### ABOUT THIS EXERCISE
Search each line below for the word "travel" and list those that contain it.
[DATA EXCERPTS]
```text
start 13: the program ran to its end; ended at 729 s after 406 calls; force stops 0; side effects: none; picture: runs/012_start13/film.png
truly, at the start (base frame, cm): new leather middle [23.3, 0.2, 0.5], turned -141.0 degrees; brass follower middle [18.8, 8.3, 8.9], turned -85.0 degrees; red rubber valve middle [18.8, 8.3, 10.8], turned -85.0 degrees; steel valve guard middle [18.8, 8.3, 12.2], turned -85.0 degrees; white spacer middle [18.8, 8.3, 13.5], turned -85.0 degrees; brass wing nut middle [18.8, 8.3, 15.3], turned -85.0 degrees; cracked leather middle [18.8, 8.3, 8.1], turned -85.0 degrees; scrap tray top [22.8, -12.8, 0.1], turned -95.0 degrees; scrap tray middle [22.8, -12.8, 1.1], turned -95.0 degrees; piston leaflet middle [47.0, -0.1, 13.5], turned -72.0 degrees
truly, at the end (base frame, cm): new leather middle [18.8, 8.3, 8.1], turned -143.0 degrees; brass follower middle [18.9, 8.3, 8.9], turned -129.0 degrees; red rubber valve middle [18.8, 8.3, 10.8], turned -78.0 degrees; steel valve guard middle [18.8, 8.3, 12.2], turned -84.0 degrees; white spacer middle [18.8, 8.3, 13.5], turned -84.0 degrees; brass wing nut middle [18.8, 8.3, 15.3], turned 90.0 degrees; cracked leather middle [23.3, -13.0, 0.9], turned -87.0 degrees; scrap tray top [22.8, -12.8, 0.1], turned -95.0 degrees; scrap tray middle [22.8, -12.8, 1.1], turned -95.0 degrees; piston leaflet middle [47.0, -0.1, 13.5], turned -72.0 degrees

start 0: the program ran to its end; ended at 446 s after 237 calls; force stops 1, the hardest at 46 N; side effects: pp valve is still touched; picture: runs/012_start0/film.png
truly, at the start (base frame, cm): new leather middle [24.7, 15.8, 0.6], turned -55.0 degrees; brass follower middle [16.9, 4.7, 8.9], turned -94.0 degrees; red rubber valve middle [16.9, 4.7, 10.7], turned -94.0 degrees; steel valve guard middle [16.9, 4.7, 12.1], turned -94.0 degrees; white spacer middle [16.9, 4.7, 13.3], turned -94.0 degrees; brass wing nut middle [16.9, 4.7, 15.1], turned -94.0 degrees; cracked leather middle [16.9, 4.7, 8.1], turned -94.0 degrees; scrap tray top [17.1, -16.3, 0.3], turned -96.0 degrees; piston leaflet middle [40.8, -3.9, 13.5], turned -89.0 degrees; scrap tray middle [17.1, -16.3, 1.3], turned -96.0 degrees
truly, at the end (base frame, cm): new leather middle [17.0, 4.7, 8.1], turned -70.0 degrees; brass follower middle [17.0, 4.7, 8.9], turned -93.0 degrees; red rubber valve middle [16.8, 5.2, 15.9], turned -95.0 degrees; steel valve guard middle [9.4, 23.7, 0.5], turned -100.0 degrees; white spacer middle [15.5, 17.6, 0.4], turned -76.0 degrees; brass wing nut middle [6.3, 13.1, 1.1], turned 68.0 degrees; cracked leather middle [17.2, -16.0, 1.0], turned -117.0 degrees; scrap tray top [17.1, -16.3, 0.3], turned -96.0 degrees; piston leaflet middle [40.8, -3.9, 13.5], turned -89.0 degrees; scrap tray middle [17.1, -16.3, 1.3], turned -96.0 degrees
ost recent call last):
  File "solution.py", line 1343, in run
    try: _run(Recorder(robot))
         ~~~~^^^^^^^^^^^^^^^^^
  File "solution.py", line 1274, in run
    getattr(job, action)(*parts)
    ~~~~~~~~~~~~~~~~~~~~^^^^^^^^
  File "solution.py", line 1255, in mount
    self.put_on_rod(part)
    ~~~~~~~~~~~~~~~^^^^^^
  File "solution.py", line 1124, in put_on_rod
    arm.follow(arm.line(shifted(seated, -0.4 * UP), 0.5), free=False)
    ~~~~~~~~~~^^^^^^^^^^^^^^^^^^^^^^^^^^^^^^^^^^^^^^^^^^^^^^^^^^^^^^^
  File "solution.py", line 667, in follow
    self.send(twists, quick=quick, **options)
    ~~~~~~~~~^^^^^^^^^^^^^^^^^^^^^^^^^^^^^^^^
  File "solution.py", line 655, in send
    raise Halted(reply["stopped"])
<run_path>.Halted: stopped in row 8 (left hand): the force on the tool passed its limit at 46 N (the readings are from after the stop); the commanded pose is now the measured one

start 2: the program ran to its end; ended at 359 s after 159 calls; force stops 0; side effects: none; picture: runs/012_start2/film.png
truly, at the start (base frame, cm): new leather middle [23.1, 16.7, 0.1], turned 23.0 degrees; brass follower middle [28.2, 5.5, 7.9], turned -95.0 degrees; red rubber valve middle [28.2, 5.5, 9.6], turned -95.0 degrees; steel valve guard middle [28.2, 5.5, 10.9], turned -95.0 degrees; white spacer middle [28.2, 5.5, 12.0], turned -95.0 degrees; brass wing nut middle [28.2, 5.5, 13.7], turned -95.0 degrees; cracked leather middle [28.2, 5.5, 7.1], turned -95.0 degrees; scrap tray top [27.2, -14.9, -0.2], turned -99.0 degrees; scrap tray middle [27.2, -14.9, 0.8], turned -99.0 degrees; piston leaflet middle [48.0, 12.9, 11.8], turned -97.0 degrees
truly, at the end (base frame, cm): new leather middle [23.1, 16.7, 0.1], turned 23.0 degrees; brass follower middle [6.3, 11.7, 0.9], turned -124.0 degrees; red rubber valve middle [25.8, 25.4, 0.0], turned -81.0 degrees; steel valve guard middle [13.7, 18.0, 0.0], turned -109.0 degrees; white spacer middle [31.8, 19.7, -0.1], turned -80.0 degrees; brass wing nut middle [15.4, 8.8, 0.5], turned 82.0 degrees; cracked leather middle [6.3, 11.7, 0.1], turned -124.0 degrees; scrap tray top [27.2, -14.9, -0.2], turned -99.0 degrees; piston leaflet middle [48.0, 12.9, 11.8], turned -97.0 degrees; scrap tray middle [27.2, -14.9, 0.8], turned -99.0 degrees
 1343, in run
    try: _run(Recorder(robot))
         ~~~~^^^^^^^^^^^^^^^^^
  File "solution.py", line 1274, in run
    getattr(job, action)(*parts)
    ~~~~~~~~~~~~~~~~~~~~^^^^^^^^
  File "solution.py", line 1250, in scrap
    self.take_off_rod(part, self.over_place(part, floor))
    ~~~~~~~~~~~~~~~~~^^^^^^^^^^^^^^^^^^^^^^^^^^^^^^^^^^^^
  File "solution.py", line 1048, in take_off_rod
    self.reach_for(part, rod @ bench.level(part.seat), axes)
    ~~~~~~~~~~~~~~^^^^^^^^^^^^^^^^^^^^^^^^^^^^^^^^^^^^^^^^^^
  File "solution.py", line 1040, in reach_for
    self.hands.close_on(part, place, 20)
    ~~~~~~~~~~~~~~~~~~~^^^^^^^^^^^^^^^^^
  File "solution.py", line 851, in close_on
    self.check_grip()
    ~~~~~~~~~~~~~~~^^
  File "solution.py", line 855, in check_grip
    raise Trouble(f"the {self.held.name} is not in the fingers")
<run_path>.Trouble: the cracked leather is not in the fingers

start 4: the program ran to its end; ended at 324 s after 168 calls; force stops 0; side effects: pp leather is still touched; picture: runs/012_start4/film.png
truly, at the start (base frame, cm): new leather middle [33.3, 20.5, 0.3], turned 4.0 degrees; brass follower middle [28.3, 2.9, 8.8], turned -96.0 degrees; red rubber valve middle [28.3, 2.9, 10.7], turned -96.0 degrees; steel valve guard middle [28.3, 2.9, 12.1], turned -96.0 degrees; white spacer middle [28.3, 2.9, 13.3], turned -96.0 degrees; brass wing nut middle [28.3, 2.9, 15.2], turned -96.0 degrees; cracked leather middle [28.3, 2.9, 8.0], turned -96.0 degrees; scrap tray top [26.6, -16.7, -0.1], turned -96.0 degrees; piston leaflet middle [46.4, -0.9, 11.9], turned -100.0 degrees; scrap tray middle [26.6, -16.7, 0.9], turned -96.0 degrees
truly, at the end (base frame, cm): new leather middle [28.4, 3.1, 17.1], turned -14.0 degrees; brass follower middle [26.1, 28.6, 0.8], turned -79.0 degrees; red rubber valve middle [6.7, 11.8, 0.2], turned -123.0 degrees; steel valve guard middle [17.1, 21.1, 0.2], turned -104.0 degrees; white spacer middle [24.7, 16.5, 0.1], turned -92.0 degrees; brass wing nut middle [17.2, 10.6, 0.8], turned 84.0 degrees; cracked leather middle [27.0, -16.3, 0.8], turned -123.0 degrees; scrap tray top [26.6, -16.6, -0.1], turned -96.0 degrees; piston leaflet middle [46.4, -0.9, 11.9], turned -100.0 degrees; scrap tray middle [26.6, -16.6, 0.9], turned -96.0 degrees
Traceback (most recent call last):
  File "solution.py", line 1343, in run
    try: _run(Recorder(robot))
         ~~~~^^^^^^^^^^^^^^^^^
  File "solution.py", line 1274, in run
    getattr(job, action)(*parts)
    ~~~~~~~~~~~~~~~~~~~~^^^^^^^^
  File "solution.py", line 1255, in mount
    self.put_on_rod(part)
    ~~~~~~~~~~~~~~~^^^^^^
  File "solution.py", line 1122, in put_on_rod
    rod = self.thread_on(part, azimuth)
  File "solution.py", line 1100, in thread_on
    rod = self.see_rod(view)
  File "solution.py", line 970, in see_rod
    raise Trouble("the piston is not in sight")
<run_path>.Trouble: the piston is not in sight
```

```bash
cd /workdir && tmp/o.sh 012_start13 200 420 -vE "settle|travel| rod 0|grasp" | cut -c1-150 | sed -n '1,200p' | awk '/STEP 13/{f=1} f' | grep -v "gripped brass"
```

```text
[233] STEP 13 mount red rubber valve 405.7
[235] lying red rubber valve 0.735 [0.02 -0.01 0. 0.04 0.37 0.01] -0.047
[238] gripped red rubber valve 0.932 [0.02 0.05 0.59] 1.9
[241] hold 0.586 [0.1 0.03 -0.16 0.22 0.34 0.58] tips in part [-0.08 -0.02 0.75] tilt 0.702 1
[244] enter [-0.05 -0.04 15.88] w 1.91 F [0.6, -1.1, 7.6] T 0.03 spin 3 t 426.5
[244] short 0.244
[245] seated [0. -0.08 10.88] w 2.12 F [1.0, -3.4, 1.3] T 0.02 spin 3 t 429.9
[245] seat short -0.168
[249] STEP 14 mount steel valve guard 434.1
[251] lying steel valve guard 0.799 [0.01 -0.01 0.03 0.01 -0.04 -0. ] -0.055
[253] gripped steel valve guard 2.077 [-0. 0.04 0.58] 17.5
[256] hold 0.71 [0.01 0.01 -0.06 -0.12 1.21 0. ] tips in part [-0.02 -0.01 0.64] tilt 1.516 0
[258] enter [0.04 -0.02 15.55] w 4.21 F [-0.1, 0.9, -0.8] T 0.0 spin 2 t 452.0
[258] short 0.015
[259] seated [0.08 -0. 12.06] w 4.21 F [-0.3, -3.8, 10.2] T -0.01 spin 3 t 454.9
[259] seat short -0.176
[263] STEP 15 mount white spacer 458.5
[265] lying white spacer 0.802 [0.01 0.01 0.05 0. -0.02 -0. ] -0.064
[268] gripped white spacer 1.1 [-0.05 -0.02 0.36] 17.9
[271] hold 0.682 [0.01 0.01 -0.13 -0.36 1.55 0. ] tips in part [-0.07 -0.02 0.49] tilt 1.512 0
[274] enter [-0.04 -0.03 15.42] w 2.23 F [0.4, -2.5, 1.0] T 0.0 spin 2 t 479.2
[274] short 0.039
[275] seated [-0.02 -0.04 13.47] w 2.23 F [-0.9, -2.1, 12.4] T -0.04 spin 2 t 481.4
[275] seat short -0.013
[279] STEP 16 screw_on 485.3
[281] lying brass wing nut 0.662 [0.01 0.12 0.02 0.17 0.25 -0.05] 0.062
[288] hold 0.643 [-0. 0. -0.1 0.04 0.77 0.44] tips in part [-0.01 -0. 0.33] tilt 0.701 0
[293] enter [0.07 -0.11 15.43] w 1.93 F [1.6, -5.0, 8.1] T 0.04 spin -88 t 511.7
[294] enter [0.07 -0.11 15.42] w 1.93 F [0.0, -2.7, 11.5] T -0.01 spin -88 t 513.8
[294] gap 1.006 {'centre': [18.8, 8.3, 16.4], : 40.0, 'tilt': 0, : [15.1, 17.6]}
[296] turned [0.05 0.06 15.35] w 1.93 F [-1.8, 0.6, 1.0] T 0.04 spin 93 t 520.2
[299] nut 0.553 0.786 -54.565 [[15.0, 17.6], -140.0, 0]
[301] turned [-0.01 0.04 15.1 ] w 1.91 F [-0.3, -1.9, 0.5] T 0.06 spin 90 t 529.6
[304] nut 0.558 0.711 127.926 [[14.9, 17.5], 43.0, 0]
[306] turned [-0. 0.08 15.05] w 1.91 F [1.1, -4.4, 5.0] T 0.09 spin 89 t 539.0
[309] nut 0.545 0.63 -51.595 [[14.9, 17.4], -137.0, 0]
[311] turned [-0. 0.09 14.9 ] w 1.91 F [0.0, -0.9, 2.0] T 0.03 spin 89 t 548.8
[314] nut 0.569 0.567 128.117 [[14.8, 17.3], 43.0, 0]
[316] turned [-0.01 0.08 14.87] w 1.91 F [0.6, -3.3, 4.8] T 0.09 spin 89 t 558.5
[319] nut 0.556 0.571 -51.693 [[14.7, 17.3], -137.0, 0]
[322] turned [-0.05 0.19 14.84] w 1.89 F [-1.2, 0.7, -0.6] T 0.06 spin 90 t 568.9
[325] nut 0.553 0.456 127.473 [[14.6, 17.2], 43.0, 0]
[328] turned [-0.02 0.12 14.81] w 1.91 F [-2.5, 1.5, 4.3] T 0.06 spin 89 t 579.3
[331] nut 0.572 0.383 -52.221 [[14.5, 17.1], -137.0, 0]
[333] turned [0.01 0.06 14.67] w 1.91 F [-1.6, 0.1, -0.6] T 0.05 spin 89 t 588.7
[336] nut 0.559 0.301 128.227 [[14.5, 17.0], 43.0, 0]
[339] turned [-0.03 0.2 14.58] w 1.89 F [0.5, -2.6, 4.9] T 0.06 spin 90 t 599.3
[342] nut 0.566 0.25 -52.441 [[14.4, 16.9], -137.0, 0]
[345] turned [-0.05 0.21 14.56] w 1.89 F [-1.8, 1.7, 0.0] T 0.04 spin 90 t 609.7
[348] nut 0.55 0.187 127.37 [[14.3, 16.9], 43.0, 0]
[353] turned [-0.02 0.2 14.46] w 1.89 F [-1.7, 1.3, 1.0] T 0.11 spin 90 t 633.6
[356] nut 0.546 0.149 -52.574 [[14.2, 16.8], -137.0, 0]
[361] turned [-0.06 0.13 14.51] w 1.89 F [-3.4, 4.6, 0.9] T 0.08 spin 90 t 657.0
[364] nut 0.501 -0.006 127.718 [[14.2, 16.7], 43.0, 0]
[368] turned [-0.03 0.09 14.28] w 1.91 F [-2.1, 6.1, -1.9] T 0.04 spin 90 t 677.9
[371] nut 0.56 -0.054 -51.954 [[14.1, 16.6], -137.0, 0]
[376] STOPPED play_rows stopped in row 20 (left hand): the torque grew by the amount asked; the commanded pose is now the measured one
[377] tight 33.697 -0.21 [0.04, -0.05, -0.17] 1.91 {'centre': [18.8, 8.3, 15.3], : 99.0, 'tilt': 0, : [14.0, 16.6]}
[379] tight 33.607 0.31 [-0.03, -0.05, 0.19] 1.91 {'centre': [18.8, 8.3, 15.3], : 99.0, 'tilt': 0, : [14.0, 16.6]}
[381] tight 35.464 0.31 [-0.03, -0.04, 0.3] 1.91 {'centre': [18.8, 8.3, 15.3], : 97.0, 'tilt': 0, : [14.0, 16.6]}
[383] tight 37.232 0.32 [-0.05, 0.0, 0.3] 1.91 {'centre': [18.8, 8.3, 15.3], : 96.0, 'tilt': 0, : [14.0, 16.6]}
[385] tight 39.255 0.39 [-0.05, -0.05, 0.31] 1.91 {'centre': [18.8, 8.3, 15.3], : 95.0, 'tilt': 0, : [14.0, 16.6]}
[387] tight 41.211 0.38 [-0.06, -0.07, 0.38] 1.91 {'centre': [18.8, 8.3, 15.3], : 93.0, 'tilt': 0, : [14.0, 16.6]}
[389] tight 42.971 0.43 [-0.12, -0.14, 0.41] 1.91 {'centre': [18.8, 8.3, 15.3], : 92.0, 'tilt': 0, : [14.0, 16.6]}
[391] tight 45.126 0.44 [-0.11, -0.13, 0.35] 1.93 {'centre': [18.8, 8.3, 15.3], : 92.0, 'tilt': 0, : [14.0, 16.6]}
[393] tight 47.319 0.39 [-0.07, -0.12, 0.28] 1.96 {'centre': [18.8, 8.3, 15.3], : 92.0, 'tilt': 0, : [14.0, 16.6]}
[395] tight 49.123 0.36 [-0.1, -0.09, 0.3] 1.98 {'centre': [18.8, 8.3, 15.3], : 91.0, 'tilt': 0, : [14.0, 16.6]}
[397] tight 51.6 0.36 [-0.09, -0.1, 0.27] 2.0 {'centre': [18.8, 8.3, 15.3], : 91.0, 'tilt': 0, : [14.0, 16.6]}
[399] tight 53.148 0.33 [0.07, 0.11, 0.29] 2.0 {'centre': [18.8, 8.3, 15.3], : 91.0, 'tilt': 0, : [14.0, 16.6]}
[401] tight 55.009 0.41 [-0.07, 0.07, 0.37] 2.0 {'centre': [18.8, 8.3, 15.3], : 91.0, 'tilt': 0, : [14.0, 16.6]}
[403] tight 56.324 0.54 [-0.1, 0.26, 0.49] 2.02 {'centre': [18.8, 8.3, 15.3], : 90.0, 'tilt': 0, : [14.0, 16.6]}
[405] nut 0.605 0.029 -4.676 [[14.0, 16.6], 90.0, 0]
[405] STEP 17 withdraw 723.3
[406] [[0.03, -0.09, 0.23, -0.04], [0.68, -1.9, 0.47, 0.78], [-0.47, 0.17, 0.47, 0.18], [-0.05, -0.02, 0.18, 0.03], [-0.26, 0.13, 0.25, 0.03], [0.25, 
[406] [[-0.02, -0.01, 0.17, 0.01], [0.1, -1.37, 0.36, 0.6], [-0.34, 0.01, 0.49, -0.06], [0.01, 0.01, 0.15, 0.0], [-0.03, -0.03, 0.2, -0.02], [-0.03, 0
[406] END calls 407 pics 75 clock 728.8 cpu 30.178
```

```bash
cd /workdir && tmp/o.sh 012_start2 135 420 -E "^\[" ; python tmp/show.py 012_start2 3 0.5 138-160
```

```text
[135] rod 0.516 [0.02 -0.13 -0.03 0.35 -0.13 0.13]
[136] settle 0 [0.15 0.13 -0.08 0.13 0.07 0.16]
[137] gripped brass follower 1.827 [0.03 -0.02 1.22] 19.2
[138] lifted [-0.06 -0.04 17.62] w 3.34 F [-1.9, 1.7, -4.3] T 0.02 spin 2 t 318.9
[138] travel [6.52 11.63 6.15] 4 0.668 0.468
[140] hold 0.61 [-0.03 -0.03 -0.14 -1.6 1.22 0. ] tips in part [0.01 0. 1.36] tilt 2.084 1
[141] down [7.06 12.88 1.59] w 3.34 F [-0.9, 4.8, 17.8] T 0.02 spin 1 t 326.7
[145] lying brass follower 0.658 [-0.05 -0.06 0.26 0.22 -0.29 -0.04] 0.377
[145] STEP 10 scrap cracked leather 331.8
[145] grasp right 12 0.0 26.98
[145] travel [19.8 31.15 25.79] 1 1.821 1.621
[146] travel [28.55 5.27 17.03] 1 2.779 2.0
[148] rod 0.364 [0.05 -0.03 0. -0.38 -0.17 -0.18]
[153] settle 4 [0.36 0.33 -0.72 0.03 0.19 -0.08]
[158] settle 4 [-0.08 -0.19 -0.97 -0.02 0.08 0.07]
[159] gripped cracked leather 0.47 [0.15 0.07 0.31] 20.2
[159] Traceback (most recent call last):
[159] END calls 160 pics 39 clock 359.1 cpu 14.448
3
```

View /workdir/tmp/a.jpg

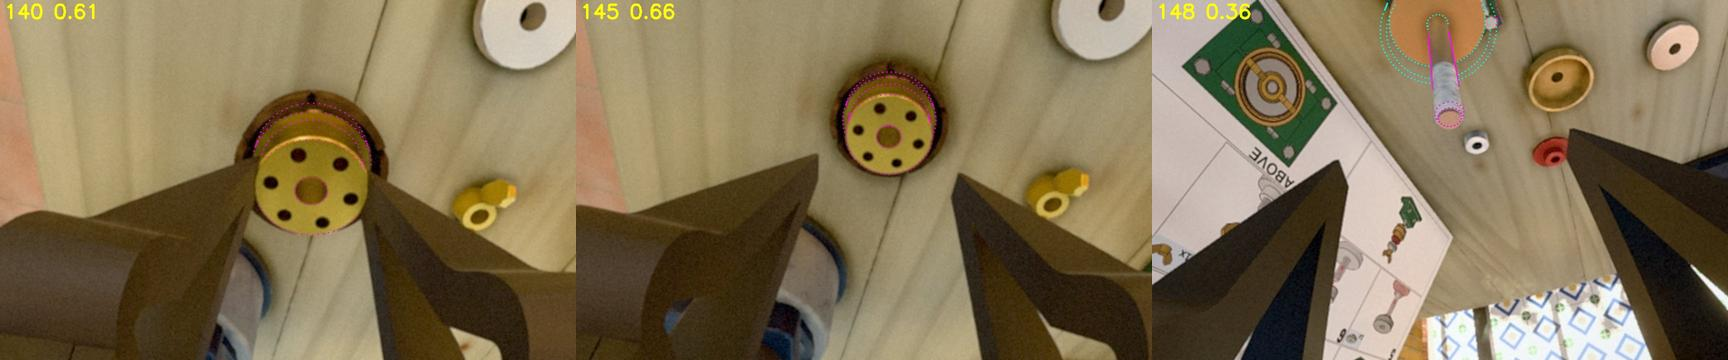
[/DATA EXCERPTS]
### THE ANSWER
cd /workdir && tmp/o.sh 012_start13 200 420 -vE "settle|travel| rod 0|grasp" | cut -c1-150 | sed -n '1,200p' | awk '/STEP 13/{f=1} f' | grep -v "gripped brass"
[138] travel [6.52 11.63 6.15] 4 0.668 0.468
[145] travel [19.8 31.15 25.79] 1 1.821 1.621
[146] travel [28.55 5.27 17.03] 1 2.779 2.0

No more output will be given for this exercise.